路和月站在旁边,笑容恬淡:“哥,我就说过,你的方法是行不通的。”
她一身浅黄色的长裙,长长的黑发柔顺地披在身后,时不时被清风撩起几缕,一张小巧玲珑的脸上带着淡淡的笑容,弯弯的眉毛风情万种。
她道:“季师兄天赋惊人,风采卓然,本就是人人向往的情郎。”
路和云半垂着眼帘,身边看比试的各色人等都慢慢散去,留下他们兄妹二人在这空旷的场地。
她走到自己的哥哥面前,叹息道:“哥哥你压下那群女人又如何?横阁那群人,不还是把相看两相厌的季师兄和苏郁兴凑在一起,而根本没有注意到你吗……”

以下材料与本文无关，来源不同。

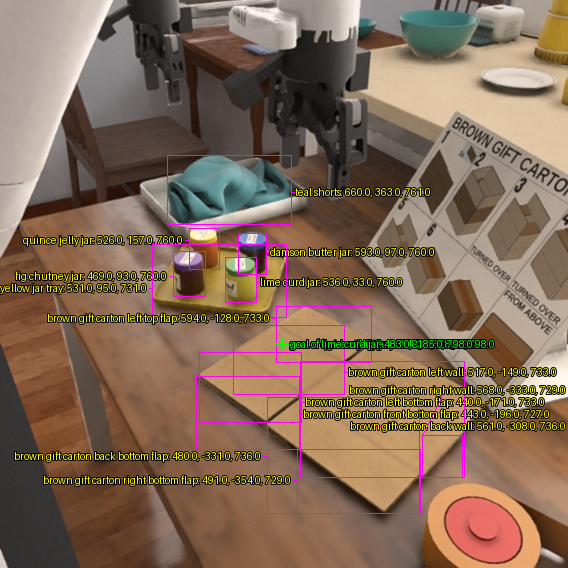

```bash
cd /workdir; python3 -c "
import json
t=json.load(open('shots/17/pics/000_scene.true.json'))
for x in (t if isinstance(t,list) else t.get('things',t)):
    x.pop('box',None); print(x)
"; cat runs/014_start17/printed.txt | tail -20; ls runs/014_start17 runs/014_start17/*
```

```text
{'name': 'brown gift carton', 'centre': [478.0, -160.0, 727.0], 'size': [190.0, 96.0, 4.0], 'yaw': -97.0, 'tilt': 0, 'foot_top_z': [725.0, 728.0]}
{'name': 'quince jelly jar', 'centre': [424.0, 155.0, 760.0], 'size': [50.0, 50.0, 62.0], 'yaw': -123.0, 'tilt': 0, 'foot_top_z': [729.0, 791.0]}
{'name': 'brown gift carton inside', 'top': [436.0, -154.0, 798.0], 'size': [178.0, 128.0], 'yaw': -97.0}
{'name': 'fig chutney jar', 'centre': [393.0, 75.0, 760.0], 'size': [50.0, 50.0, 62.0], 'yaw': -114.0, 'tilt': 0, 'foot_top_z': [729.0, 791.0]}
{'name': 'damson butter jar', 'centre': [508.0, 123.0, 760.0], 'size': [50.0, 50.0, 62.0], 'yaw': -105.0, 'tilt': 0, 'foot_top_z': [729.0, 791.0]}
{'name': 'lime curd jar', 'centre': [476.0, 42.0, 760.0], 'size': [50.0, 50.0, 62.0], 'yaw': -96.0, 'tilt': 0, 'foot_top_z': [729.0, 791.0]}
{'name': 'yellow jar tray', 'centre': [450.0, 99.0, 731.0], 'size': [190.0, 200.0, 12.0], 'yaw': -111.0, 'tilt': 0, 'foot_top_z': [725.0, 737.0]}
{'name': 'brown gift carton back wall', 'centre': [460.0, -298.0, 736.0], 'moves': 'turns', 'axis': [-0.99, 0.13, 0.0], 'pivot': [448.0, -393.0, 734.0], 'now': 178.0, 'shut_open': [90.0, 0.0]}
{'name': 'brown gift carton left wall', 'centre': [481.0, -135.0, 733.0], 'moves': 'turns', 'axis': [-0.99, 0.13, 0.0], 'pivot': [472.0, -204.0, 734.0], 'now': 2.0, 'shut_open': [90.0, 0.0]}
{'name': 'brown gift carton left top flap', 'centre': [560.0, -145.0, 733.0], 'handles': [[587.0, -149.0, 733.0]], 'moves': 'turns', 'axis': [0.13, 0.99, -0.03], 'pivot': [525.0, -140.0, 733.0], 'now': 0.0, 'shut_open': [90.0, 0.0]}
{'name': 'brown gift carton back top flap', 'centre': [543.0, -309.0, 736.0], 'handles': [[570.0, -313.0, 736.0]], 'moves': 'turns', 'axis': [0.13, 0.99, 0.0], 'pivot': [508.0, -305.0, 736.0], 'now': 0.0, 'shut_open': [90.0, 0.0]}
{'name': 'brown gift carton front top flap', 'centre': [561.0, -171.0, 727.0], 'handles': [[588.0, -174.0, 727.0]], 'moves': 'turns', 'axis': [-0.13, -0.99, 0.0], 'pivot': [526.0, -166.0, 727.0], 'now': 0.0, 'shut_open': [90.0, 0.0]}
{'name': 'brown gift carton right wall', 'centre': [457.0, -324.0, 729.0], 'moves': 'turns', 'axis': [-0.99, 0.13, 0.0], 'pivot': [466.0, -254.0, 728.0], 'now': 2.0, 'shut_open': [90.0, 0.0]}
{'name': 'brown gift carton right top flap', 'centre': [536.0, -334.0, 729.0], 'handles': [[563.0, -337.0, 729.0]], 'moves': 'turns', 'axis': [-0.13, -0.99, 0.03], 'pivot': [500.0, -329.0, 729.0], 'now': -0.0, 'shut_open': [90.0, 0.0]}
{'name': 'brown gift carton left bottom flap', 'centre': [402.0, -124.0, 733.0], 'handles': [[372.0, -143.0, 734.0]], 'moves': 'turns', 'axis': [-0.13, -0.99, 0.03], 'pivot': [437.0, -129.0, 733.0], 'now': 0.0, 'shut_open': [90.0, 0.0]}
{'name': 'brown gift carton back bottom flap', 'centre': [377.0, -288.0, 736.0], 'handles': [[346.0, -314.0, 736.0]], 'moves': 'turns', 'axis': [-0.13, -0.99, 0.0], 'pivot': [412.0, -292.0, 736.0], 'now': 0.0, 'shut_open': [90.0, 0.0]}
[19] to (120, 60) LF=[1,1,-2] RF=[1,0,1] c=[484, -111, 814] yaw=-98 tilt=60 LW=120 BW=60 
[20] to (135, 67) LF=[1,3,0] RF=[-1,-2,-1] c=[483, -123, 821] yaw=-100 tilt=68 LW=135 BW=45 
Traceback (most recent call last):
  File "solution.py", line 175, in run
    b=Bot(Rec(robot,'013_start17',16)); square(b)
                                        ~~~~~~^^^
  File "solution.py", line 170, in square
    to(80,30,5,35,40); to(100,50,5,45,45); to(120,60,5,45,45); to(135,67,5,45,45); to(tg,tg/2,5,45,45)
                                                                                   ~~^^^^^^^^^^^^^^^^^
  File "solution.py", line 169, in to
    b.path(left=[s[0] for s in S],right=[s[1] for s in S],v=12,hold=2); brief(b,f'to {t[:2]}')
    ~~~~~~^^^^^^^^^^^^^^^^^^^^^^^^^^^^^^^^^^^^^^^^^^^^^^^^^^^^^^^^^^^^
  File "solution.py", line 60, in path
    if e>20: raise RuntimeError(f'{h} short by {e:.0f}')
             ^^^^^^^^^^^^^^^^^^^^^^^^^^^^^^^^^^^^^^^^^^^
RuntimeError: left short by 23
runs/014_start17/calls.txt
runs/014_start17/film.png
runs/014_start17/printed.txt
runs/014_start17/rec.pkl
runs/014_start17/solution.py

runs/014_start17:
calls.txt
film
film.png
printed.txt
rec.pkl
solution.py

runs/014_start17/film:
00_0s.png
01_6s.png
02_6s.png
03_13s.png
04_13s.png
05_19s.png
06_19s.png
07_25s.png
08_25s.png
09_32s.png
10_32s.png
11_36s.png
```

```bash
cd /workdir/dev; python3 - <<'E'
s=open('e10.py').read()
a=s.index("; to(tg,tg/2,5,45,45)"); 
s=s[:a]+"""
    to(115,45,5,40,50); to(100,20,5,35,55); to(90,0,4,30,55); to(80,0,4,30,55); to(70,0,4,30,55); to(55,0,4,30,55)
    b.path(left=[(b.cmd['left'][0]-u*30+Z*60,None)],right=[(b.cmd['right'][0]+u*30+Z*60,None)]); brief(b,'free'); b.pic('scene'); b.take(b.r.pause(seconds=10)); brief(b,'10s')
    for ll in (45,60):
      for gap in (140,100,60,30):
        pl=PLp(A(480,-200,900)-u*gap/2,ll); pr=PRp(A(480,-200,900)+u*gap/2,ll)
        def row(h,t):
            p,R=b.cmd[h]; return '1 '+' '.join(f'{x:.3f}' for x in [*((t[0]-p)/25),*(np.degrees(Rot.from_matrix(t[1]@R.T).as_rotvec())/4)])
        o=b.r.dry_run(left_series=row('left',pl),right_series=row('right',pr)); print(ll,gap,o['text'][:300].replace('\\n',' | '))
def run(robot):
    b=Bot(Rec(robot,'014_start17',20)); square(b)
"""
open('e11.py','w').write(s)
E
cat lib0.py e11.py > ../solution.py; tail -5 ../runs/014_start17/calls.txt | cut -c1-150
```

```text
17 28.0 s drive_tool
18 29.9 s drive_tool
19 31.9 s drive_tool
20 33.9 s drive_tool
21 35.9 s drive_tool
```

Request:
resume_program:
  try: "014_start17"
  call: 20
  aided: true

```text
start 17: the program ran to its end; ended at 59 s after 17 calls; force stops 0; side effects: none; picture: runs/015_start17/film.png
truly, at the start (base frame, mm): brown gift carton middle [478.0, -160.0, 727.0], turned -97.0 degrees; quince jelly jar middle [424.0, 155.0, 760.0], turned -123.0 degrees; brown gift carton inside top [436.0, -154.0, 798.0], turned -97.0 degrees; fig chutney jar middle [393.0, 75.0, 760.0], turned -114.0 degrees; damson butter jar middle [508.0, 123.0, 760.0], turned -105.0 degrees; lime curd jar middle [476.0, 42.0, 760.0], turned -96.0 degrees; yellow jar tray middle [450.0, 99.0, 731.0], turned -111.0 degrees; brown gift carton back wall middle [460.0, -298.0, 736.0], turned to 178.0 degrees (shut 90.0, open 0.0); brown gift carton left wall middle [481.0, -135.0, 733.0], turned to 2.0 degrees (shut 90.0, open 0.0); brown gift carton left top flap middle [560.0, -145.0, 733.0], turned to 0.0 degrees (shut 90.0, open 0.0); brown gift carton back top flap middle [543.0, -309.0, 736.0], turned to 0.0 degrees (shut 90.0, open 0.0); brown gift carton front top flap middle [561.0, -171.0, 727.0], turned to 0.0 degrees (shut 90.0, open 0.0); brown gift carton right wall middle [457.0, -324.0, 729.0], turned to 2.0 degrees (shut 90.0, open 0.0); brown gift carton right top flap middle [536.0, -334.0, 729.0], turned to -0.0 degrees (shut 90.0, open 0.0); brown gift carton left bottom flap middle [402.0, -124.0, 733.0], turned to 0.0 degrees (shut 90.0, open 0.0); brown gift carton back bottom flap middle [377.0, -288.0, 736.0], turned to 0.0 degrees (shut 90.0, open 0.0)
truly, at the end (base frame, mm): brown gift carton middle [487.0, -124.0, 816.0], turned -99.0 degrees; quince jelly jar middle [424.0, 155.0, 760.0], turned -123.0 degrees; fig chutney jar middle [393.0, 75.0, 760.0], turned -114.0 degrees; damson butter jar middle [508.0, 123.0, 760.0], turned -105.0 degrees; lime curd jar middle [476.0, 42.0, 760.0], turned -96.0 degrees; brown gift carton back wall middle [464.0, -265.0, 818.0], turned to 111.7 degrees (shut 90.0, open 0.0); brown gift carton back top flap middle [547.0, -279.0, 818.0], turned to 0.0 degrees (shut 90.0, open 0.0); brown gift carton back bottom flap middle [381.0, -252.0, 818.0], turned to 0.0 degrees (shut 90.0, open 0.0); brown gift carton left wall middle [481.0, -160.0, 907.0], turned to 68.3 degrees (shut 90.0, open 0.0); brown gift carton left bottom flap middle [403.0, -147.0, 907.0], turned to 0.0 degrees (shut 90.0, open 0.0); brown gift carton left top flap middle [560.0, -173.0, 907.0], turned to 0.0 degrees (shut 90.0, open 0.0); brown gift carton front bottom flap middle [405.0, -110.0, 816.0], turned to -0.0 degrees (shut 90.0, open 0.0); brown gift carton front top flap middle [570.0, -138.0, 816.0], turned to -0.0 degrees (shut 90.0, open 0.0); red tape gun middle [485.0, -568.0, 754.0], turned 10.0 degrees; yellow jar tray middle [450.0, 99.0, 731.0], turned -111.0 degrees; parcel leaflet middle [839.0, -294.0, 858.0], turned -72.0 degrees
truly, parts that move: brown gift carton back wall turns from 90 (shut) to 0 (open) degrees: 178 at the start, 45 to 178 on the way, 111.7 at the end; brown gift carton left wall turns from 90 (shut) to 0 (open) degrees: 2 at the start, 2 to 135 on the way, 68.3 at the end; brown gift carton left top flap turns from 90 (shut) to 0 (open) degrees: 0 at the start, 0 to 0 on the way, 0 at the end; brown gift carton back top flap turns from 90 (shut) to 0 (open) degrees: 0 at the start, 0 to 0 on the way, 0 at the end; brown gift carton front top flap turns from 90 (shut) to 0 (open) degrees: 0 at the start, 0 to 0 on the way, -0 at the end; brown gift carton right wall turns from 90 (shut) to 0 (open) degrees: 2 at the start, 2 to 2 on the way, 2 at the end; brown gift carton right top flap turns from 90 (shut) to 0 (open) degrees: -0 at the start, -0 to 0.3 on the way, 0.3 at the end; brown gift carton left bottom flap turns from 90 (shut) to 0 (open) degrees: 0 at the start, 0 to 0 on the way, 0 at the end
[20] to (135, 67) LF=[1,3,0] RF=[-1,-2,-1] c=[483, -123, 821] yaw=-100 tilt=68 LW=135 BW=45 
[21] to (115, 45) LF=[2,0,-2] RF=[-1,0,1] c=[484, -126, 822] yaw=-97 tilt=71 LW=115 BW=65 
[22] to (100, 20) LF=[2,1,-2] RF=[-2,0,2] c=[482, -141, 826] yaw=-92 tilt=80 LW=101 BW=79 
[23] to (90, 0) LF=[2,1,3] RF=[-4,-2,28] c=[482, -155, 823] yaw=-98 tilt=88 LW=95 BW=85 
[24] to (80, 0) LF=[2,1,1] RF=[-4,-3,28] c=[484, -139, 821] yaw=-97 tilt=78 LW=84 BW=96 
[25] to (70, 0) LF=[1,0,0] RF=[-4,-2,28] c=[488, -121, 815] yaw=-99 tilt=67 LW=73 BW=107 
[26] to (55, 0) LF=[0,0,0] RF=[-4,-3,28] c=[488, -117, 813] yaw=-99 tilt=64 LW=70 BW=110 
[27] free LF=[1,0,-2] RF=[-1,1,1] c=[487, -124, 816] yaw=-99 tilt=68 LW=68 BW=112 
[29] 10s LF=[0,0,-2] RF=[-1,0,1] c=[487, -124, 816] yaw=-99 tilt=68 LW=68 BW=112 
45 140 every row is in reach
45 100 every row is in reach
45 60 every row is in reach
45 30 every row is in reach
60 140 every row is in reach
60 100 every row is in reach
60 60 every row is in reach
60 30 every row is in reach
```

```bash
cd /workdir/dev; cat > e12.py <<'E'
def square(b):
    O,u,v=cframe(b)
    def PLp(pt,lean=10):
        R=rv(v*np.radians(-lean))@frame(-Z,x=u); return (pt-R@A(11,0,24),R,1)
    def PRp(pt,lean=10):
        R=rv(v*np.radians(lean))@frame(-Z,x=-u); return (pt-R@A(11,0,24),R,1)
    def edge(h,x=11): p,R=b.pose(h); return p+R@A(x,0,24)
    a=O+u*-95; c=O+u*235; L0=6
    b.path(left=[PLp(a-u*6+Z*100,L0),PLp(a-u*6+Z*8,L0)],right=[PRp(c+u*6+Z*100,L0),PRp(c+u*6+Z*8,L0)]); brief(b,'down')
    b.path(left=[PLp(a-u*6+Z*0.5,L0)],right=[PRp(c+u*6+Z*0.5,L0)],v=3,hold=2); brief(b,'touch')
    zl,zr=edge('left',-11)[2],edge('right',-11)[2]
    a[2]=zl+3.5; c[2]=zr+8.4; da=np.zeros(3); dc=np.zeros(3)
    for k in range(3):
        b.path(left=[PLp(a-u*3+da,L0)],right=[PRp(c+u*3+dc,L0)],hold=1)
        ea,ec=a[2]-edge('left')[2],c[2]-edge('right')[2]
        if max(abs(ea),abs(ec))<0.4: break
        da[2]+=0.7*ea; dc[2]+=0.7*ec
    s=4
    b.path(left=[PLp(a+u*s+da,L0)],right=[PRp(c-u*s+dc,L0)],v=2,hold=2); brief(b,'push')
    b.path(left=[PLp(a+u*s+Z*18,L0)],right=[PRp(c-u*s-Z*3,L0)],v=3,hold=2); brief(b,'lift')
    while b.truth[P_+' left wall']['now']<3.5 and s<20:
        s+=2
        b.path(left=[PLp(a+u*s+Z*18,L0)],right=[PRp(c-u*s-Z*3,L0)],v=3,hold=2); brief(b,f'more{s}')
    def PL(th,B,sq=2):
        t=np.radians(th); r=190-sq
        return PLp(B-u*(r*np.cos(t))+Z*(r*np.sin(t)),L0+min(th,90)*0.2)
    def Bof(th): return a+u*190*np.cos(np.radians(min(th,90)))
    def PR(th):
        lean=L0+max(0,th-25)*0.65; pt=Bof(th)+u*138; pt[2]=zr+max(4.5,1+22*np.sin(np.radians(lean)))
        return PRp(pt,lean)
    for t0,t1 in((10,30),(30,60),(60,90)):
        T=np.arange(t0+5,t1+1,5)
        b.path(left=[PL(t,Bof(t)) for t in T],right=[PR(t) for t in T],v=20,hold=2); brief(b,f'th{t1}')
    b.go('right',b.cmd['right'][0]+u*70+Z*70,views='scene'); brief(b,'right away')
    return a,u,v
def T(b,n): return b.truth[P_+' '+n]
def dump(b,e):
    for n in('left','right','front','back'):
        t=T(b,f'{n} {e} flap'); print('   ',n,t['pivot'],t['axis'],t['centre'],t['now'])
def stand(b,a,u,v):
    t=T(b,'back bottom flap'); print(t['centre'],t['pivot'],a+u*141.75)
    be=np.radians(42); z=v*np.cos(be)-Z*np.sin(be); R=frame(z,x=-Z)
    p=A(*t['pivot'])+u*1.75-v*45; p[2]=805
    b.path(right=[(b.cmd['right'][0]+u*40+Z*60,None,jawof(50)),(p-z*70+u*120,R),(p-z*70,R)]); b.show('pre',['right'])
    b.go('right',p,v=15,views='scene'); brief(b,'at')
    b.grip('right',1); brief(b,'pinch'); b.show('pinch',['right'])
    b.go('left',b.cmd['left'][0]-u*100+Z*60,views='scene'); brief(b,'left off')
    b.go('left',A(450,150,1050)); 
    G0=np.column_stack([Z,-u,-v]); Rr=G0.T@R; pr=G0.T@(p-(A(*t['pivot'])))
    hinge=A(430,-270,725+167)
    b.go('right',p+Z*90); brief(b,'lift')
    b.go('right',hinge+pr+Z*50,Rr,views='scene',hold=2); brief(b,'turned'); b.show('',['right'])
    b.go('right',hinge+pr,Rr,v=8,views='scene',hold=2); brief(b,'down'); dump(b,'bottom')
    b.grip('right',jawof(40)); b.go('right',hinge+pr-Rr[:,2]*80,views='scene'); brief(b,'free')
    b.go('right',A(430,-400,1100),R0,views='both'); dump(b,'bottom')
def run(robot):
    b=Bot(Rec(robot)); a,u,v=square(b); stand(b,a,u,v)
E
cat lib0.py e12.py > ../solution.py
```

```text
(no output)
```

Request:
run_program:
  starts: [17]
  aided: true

“我的哥哥啊,她们是南华山的人,我们是涉川路家的人,论亲论故,她们当然更喜欢苏郁兴!”
路和云看着自己的妹妹,轻声问道:“所以呢?你想说什么?”
她嫣然一笑,恰似一朵白莲盛开。
“哥哥帮我得到夜归人,我就帮哥哥得到季边定。”
她笑得意味深长,语气十足诱惑:“是真正的得到哦~他的身体,他的眼神、他的一切……都是你的。”
路和云抬头看着天空,湛蓝的天空下,朵朵白云随风而动,时而聚合,时而分散。
“嗯。”
他们走出了演武场。
演武场门外的一棵大树上,一个浑身酒气,睡眼朦胧的中年人,穿着宽松的衣衫,躺在树枝上。
他抓了抓被睡得皱巴巴的衣衫,倚着树枝转了一个身,小声嘟囔道:“……年纪轻轻的,心思倒挺重……”
这个落魄的中年人摸了摸自己的酒葫芦,就满脸醉意地睡过去了。
☆、横生波折雁丘宴
“啪!”
季边定一巴掌把又冲着他蹦起来的谢衡拍下去。
他坐在树上,神情忧郁,眉头紧锁,团团则坐在他旁边,抱着一个苹果哼哧哼哧地啃着。
“所以说,这心魔到底是什么鬼东西?”
从来没有过心魔的季边定,又一巴掌把从地上爬起来之后,气势汹汹地攻向他的谢衡糊到地上。
“这心魔莫不是在逗我吧?”
季边定想:就这看起来奇奇怪怪的样子,哪是心魔啊,这明明是走火入魔!上次不是扇两巴掌就好了吗?
团团突然喊道:“季边定你看看我!”
季边定转头看它,一脸不解:“干嘛……”
“啪!”
团团我记住你了!
季边定被谢衡整个身体撞下了树,后背狠狠地压在地面上。幸好他反射性地做了一点防护,不然怕不是连胃都要撞出来。
他刚想抬脚把身上的人踹开,下面却突然被顶住了,他瞬间怔住了,纠结了一会儿后老老实实地被压着。
而在那一瞬间,谢衡突然就突破到了玄境。
季边定于是趁机推开谢衡,站起来拍了拍衣服上的灰尘草叶。他又跳起来直接抢走了团团啃到一半的苹果,对着它哼了一声。
团团一脸懵逼,圆圆的眼睛盯着他看了一会儿,才哇哇大叫着跳下树,消失在空气中。
啧!这小东西肯定又去找师尊告状了!
季边定朝天翻了个白眼,把手上的苹果扔掉,才终于关注起谢衡,转头问道:“怎么样,玄境的感觉不错吧?”
谢衡对自己的心魔一无所知,但是自己一有清醒的意识,眼前就是季边定皱着眉,靠得很近的俊脸,心情本就百转千回,根本没有心思关注自己的实力。
季边定一问,他愣了愣,仔细感受了一下自己身体里的力量,才挤出笑脸点点头。
季边定也笑道:“既然此事已了,而雁丘大比将在后天完结,后天晚上还有宴会,你记得准备一下啊!”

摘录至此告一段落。